Feb 16: The central nervous system, a reservoir for HIV?

Feb 16: The central nervous system, a reservoir for HIV?

Microglia cells are the only cells in the central nervous system that support HIV infection and replication and intact HIV DNA remains present in the CNS despite long-term treatment. In addition, in some HIV-positive individuals there is a significant difference between the virus population in the blood and that in the cerebrospinal fluid, indicating active replication in brain cells. With this thesis, fresh PhD Stephanie Gumbs from UMC Utrecht showed that in the central nervous system, microglia cells are the main reservoir for HIV.
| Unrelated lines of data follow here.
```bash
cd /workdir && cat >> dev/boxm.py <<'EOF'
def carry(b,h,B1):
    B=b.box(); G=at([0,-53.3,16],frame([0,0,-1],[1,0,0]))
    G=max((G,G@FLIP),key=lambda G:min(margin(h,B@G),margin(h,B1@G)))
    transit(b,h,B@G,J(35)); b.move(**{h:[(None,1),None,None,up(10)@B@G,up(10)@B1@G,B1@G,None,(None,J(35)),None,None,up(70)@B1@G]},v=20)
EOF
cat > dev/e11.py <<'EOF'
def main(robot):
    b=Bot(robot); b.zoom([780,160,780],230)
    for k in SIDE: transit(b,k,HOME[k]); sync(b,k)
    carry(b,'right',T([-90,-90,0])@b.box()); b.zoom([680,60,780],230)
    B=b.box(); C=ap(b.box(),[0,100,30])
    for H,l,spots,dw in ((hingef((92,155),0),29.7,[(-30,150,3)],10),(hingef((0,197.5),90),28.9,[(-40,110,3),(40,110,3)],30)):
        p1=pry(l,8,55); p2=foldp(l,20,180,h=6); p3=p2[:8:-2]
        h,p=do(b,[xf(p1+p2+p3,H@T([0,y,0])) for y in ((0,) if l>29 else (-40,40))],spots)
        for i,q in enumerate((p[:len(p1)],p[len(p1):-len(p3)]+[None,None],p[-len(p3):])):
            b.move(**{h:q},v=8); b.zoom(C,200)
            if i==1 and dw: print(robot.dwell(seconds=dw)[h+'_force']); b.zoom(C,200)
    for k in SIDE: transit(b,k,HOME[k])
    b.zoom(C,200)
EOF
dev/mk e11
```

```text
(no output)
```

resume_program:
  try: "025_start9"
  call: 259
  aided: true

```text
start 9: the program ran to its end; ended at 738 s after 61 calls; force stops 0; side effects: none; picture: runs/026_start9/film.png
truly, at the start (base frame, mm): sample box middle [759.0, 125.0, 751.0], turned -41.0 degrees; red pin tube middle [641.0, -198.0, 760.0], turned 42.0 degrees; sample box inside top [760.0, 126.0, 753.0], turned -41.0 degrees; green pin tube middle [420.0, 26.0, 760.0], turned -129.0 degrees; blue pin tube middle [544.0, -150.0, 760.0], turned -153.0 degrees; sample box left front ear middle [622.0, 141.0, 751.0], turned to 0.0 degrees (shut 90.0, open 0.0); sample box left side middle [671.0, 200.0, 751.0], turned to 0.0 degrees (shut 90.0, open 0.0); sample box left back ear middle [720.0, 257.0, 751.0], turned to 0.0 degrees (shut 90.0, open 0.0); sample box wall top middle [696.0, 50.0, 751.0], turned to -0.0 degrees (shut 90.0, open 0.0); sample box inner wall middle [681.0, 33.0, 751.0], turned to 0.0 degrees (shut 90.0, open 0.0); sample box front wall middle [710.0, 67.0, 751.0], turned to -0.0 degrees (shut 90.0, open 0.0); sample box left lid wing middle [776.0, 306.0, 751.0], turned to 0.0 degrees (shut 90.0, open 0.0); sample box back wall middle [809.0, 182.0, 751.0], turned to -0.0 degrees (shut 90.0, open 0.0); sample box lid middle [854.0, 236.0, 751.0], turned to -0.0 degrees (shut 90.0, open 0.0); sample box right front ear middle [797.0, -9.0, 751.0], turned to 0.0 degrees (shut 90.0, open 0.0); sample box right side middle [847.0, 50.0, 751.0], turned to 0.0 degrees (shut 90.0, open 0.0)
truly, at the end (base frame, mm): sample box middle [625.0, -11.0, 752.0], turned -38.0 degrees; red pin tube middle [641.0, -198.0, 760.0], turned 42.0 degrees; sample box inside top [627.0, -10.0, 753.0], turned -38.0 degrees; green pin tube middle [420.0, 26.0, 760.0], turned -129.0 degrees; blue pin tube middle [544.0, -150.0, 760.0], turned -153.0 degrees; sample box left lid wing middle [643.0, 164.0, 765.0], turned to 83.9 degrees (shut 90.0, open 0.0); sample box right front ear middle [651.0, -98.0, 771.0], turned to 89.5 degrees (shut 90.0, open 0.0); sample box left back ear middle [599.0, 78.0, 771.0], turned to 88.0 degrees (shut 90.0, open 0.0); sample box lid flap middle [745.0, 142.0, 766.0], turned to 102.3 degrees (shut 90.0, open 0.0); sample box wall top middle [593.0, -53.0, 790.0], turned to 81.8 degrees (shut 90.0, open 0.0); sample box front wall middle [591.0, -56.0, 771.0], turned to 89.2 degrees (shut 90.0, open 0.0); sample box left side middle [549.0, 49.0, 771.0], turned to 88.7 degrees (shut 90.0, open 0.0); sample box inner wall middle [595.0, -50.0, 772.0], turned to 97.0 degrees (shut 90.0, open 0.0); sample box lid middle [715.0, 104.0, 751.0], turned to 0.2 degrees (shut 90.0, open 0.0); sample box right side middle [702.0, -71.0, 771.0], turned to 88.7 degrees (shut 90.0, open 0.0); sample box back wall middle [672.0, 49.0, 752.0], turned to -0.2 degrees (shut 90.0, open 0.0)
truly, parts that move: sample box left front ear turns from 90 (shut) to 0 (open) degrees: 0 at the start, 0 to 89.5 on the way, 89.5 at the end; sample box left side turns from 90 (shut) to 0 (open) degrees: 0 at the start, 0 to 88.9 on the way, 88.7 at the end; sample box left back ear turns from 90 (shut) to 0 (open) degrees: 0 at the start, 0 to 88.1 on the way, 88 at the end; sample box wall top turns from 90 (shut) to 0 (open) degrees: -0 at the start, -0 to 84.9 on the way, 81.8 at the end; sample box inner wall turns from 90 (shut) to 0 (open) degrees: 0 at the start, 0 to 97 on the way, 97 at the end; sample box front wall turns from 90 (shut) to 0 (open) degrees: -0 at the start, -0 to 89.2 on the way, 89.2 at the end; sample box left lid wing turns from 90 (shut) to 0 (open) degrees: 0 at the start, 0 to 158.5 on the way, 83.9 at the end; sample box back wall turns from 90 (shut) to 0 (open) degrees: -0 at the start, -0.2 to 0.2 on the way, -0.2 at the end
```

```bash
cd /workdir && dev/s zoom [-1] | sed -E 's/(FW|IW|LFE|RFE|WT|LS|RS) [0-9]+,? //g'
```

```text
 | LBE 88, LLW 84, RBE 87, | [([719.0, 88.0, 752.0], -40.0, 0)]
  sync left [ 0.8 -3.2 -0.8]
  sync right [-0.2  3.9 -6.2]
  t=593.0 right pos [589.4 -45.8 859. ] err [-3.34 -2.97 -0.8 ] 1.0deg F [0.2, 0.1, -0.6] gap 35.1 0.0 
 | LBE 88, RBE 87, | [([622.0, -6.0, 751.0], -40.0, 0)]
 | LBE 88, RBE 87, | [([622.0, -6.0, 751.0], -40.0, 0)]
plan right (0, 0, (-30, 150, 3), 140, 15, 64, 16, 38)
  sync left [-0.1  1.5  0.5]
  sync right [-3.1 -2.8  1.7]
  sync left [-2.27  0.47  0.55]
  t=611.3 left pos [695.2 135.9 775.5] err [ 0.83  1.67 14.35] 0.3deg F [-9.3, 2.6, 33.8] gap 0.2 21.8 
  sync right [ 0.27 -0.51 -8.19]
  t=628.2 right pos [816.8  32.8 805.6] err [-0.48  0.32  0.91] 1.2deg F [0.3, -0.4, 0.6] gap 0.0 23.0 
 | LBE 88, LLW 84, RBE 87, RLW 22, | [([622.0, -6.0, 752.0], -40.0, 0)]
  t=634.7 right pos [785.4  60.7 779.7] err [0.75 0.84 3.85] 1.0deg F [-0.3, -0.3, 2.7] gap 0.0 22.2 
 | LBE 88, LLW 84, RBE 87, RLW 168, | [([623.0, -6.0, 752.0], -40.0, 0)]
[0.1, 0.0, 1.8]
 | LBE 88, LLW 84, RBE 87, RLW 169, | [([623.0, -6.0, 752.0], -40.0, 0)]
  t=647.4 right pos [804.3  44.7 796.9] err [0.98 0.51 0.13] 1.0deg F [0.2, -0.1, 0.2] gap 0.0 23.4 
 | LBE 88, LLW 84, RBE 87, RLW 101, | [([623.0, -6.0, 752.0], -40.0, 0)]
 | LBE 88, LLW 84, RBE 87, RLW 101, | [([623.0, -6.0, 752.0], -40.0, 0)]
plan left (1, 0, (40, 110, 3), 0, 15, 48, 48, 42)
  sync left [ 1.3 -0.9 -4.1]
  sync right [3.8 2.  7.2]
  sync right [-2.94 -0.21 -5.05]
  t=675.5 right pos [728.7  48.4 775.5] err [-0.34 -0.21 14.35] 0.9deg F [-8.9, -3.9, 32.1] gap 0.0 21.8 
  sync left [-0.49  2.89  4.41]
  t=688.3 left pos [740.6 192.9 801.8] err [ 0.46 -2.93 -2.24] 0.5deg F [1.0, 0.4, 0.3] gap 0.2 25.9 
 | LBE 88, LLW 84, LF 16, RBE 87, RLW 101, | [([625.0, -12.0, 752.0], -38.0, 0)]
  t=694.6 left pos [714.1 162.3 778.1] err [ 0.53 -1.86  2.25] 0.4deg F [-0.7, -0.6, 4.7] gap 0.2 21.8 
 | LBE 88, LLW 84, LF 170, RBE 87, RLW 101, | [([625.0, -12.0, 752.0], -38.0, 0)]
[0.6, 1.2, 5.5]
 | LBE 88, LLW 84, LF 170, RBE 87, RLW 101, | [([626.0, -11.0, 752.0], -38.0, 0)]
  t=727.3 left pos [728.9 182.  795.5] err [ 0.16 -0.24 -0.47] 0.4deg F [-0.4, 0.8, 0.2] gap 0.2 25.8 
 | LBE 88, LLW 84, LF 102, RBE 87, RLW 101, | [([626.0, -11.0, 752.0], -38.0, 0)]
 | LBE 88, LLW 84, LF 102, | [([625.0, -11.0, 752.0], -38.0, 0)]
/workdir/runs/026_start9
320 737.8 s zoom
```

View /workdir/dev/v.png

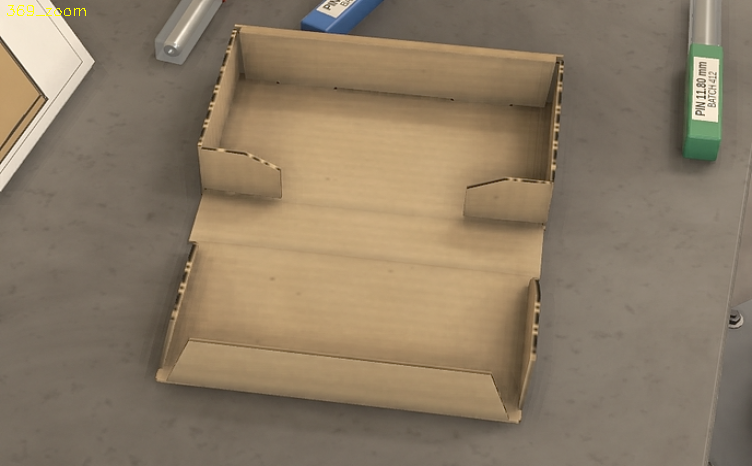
Since the emergence of the human immunodeficiency virus (HIV) in the 1980s, the virus has claimed the lives of approximately 36 million people worldwide with a similar amount of people currently living with HIV. Antiretroviral therapy (ART) has substantially improved the lives of people with HIV by effectively suppressing viral replication. However, HIV hides in resting cells that persist within anatomical reservoirs, that cannot be targeted by current drugs. The achievement of HIV cure therefore relies on the eradication or permanent silencing of these infected resting cells. For example, HIV can be found in the central nervous system (CNS) already 8 days after a suspected infection. It is unknown if the CNS also acts as a reservoir for latent HIV waiting to be reactivated, which is partly due to the inaccessibility of brain tissue in living subjects.

Unique collection of samples

PhD candidate Stephanie Gumbs (Department of Medical Microbiology, UMC Utrecht) investigated whether the CNS can serve as an anatomical reservoir for HIV and also investigated in which brain cells HIV might be hiding. In this context, she studied various CNS resident cell types including microglia, and peripheral CD4+ T cells with help of a unique collection of samples (obtained from blood, cerebrospinal fluid (CSF) and brain biopsies) from untreated and treated people living with HIV. This research was funded by the Aidsfonds, Health~Holland and the National Institute of Mental Health.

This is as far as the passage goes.